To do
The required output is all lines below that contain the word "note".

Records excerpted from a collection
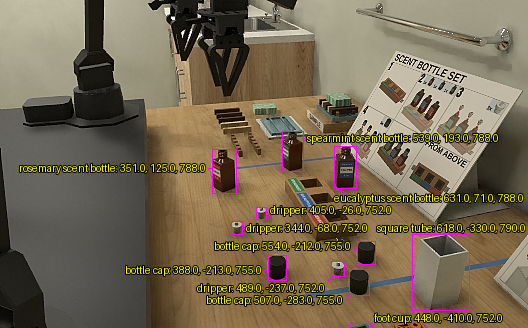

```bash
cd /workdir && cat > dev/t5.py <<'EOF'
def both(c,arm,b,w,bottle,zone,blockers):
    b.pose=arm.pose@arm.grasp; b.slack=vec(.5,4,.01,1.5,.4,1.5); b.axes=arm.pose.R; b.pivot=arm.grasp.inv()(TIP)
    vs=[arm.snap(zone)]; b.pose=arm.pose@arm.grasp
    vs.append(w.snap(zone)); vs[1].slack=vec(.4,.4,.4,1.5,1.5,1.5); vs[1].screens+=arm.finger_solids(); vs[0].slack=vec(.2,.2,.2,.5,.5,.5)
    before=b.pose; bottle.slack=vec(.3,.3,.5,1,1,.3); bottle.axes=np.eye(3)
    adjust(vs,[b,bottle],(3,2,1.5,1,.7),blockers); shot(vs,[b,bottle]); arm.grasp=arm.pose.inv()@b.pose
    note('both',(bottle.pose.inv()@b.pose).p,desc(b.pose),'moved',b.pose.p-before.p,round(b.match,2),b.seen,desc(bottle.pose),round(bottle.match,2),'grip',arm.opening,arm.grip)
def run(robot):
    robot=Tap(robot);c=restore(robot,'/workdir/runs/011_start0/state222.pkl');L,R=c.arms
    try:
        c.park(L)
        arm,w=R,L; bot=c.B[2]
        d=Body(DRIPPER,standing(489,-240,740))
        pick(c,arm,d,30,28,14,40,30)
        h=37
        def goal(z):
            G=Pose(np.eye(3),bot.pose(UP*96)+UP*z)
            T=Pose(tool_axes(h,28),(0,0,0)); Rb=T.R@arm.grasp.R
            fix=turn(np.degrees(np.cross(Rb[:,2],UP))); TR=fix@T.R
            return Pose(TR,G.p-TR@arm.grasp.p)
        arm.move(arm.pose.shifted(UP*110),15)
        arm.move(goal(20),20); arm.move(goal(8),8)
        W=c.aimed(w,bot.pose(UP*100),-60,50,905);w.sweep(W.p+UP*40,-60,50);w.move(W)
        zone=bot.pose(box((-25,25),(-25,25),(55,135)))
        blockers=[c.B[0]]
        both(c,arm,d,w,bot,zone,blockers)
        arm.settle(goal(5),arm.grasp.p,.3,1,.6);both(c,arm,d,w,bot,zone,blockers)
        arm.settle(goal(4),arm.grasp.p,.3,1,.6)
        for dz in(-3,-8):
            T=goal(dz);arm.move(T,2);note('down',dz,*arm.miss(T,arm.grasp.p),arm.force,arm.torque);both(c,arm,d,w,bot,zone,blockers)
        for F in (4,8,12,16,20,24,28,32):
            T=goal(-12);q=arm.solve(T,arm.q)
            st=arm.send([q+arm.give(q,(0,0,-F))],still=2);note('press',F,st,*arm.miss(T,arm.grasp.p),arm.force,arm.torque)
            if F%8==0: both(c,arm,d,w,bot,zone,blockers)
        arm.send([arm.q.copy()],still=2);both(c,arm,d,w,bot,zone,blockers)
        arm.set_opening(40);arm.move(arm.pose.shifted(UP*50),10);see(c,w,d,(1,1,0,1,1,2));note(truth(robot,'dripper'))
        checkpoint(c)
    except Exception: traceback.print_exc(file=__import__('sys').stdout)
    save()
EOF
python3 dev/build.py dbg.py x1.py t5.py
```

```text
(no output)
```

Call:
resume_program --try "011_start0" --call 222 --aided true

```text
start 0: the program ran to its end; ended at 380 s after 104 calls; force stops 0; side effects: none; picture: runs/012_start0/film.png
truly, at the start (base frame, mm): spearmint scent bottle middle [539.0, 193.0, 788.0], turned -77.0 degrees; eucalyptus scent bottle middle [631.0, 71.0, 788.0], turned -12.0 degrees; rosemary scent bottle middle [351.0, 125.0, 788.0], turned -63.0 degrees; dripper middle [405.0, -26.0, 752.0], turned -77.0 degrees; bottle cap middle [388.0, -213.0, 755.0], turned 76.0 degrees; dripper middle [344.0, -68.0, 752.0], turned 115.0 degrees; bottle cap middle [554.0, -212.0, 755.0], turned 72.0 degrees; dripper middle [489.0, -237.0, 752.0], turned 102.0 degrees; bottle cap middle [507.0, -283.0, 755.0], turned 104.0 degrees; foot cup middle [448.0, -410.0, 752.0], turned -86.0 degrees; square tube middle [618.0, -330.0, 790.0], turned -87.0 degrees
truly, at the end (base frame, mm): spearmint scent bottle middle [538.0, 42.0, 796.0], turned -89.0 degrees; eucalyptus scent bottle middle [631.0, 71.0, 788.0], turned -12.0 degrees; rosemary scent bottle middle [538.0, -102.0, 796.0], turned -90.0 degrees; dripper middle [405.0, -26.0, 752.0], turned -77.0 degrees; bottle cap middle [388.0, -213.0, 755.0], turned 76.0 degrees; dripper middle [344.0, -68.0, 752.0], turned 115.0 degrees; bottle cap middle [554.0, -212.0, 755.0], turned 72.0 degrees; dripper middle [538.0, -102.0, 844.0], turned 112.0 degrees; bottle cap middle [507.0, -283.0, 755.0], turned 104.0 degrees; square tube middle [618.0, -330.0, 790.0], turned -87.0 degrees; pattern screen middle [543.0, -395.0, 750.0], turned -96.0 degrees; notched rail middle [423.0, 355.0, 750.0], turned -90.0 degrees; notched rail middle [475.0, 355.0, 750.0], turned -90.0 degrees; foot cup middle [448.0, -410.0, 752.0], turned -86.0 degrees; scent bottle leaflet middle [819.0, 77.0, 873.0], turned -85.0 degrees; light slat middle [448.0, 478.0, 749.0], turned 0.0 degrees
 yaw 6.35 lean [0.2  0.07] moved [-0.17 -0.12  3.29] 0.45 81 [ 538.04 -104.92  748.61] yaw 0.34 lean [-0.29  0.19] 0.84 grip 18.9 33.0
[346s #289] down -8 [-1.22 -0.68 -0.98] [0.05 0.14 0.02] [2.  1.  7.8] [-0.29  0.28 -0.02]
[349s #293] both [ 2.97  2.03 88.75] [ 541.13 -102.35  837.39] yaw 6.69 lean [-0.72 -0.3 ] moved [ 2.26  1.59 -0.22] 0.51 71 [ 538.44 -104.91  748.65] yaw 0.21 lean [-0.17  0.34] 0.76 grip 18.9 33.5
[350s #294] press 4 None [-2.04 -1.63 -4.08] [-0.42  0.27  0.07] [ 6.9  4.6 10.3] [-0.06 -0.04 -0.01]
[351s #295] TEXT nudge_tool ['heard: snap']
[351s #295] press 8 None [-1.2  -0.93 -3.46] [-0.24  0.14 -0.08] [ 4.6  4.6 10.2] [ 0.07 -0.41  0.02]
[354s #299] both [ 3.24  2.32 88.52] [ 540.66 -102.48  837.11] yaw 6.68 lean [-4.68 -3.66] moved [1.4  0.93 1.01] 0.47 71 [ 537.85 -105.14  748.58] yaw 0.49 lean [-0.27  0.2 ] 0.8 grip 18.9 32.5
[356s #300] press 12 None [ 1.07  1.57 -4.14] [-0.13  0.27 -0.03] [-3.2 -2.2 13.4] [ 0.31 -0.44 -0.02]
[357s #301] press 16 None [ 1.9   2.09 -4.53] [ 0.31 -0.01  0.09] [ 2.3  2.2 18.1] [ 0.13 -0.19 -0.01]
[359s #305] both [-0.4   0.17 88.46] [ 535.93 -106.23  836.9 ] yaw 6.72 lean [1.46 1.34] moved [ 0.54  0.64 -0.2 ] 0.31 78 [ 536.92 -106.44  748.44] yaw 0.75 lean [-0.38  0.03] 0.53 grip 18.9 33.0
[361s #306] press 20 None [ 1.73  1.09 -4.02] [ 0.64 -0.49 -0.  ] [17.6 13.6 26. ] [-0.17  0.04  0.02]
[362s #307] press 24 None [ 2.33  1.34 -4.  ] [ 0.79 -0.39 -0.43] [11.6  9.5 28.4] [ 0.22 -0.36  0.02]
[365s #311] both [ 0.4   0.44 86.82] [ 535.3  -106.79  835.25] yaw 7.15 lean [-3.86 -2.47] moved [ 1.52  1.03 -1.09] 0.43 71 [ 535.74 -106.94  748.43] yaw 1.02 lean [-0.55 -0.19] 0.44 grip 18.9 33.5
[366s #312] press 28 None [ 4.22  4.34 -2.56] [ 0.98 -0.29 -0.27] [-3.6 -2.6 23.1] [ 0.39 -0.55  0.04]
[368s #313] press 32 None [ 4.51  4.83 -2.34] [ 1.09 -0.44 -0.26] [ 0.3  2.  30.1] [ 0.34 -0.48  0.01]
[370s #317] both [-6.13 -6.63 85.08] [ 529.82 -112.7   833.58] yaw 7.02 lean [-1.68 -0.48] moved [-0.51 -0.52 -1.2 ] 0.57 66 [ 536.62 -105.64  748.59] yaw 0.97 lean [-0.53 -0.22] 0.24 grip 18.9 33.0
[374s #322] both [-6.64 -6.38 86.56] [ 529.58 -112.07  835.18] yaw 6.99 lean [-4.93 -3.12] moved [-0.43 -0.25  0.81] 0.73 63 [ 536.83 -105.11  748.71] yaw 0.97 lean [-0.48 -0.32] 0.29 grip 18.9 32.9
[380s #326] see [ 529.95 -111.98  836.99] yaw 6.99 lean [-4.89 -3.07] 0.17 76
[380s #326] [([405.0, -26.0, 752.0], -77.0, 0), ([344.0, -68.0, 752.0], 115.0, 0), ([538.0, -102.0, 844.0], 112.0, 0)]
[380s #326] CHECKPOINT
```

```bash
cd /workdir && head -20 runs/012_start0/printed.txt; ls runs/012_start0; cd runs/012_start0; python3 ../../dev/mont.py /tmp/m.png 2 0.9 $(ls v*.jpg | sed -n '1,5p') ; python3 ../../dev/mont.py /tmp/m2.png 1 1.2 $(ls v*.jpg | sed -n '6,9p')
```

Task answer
    note('both',(bottle.pose.inv()@b.pose).p,desc(b.pose),'moved',b.pose.p-before.p,round(b.match,2),b.seen,desc(bottle.pose),round(bottle.match,2),'grip',arm.opening,arm.grip)
            T=goal(dz);arm.move(T,2);note('down',dz,*arm.miss(T,arm.grasp.p),arm.force,arm.torque);both(c,arm,d,w,bot,zone,blockers)
            st=arm.send([q+arm.give(q,(0,0,-F))],still=2);note('press',F,st,*arm.miss(T,arm.grasp.p),arm.force,arm.torque)
        arm.set_opening(40);arm.move(arm.pose.shifted(UP*50),10);see(c,w,d,(1,1,0,1,1,2));note(truth(robot,'dripper'))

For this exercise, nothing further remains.